By Colin Covert, Star Tribune
Published: February 5, 2016, 5:36am

‘The Lady in the Van” is the story of a codependent London couple who politely loathe each other without actually being a pair. She is Miss Shepherd, a homeless gorgon with delusions of grandeur, and a long-term driveway squatter in several comedic ramshackle vehicles. He is English playwright Alan Bennett, a timid fellow who feels the impulse to strangle his caustic guest every time he offers her aid.

The reality-based comedy hands the roles to the peerless Maggie Smith and Alex Jennings, who make their 15-year run of neighborly aversion into an ongoing border war delivered in classic British understatement.

It’s a good enough story that Bennett has written it as a memoir, a stage play and a radio drama, with Smith in the title role. Her third run as the haughty eccentric is a matter of Olympic marksmanship, hitting the bull’s-eye with each scowl and droll line reading.

The pair meet in a rising London neighborhood in 1973, as the introverted playwright is beginning to climb the city’s creative totem pole. He offers the aged neighborhood icon a long-term parking space in front of his house. When she makes it a permanent arrangement, he is too polite to object. He’s also more than a bit lonely and feeling guilt pangs at ignoring his own failing mother’s increasing needs.
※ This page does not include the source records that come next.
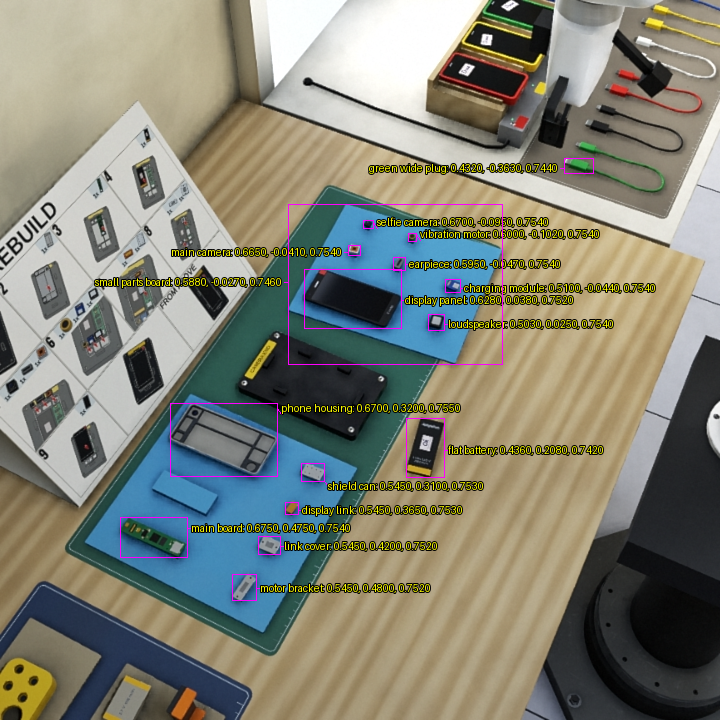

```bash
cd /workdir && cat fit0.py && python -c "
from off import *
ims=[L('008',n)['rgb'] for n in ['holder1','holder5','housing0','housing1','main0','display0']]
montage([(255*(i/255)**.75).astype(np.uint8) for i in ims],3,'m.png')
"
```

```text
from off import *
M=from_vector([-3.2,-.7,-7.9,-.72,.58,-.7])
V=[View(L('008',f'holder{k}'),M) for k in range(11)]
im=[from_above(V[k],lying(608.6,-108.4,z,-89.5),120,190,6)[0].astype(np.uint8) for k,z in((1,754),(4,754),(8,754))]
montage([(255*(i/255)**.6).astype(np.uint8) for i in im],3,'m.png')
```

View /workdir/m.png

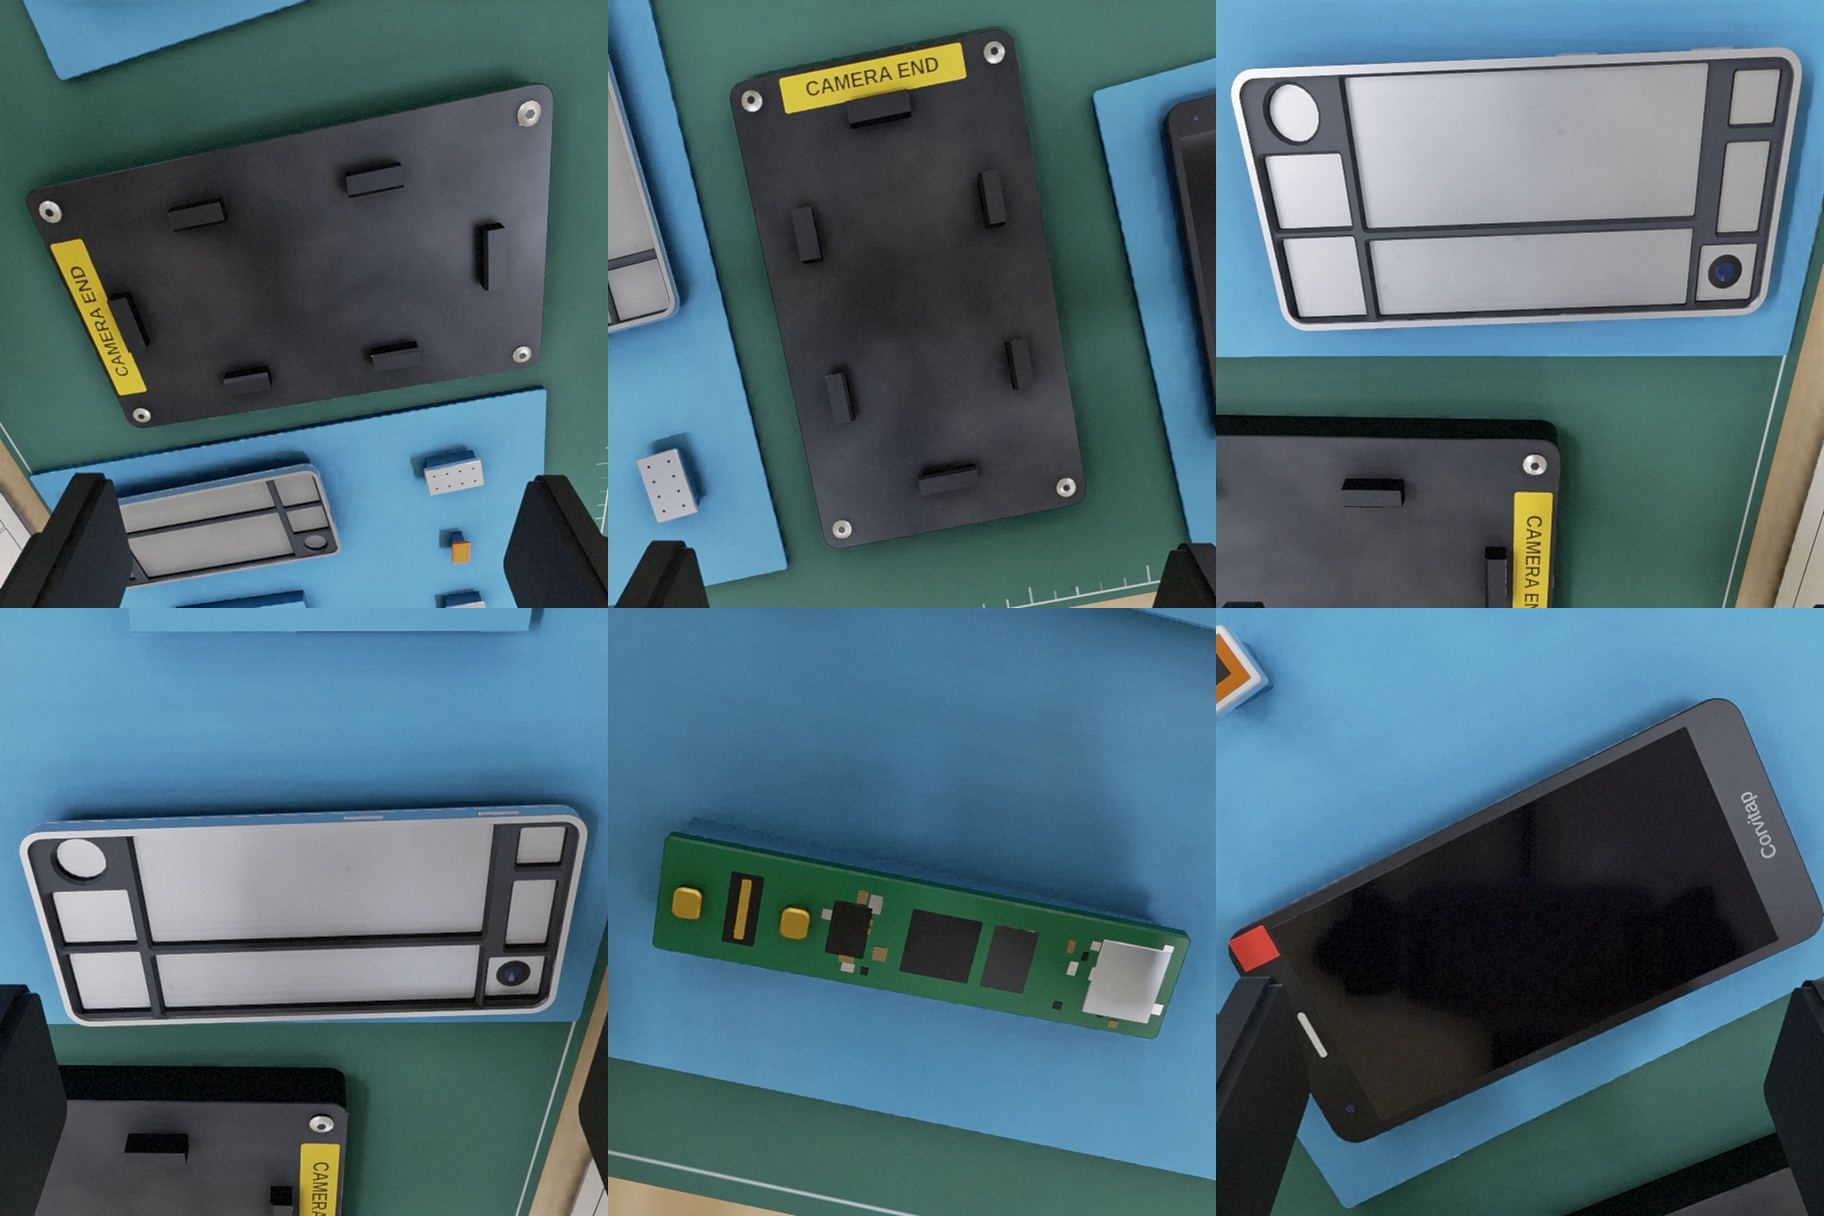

The film follows the pair as they develop a frenemies relationship that each one wishes to control. Bennett also wishes he could balance his own imaginary doppelg?ngers, seeing himself divided into the Alan who writes and the Alan who lives. Jennings is enjoyable playing this two-member debate club, dual personas whose closest connection is their mutual interest in the mysteries of Miss Shepherd’s past.

It’s a silly, far from perfect film, but uses Smith, a genuine national treasure and double Oscar winner, far better than those dreadful “Marigold Hotel” movies do. Better to see it than miss it.